The New York prosecutor sues Trump for fraud in the accounts of his companies

Judicial coup against Donald Trump.

Thomas Osborne
Thomas Osborne
21 September 2022 Wednesday 15:31
130 Reads
The New York prosecutor sues Trump for fraud in the accounts of his companies

Judicial coup against Donald Trump. The attorney general of New York, Letitia James, yesterday sued the former US president, his three eldest children –Donald Jr., Eric, Ivanka–, the real estate group Trump Organization and two of its most prominent executives for articulating “fraudulent asset valuations and misleading about 200 times in their annual financial statements” from the years 2011 to 2021. It is “the art of theft,” James said.

The purpose of the Trump fraud was to obtain "hundreds of millions of dollars in loans and insurance coverage," explained the representative of the Public Ministry in what constitutes one of the already numerous and diverse investigations that the justice system has opened against the Trump. Republican leader.

Together with the highest executives of the business empire, Trump and his children "illegally inflated and deflated their net worth, in billions of dollars, in order to unjustly enrich themselves and lie to the system, thus deceiving us all," the prosecutor snapped.

Also through his Twitter account, James indicated that among the State's objectives in denouncing Trump's financial and tax fraud are obtaining compensation of 250 million dollars; bar the Republican leader from running businesses in New York “ever again”; and veto that he and his Organization buy real estate in the state of the Big Apple in the next five years. The civil action also involves, he stressed, the "criminal referral of the case" -which in fact already has its criminal parallel-, to the Department of Justice and the Attorney General's Office of the country.

In the most political part of her statement, the Democratic prosecutor stated that "Trump's crimes are not without victims." Because "when powerful and well-connected people break the law to get more money than they're entitled to, the resources available to workers, small businesses and taxpayers are reduced," she argued. She added that in the US "there are not two types of law" according to the more or less high status of citizens: "Former presidents must meet the same standards as ordinary Americans." And "claiming that you have money that you don't have is not the art of negotiation, it is the art of theft," James added, alluding to the title of one of Trump's books.
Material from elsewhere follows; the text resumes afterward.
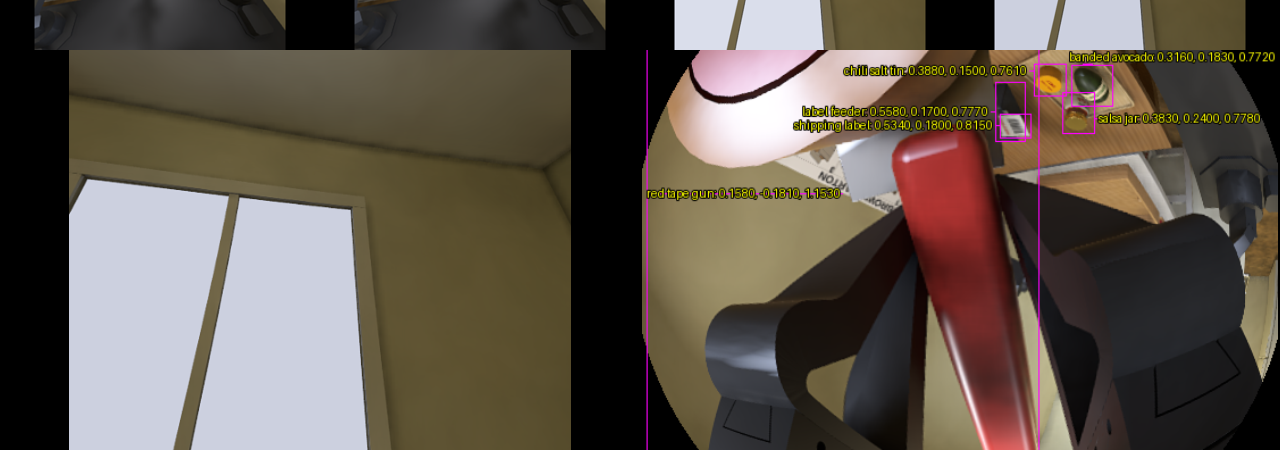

The prosecutor's indictments describe a serious case of accounting makeup that concerns some of the most precious assets of the family empire, including their homes, golf courses, hotels and other properties in Manhattan, Chicago, Washington D.C. and Florida.

The lawsuit includes as defendants those who were the two Trump company executives closest to him for many years, Allen Weisselberg and Jeffrey McConney. The first pleaded guilty last month to 15 serious economic crimes related to theft and conspiracy to tax fraud along with the former president's company.

Trump considered the lawsuit as a new episode of the "witch hunt" against him. The truth, whatever he says, is that the judicial fence surrounding his dubious political and business acts is gradually tightening.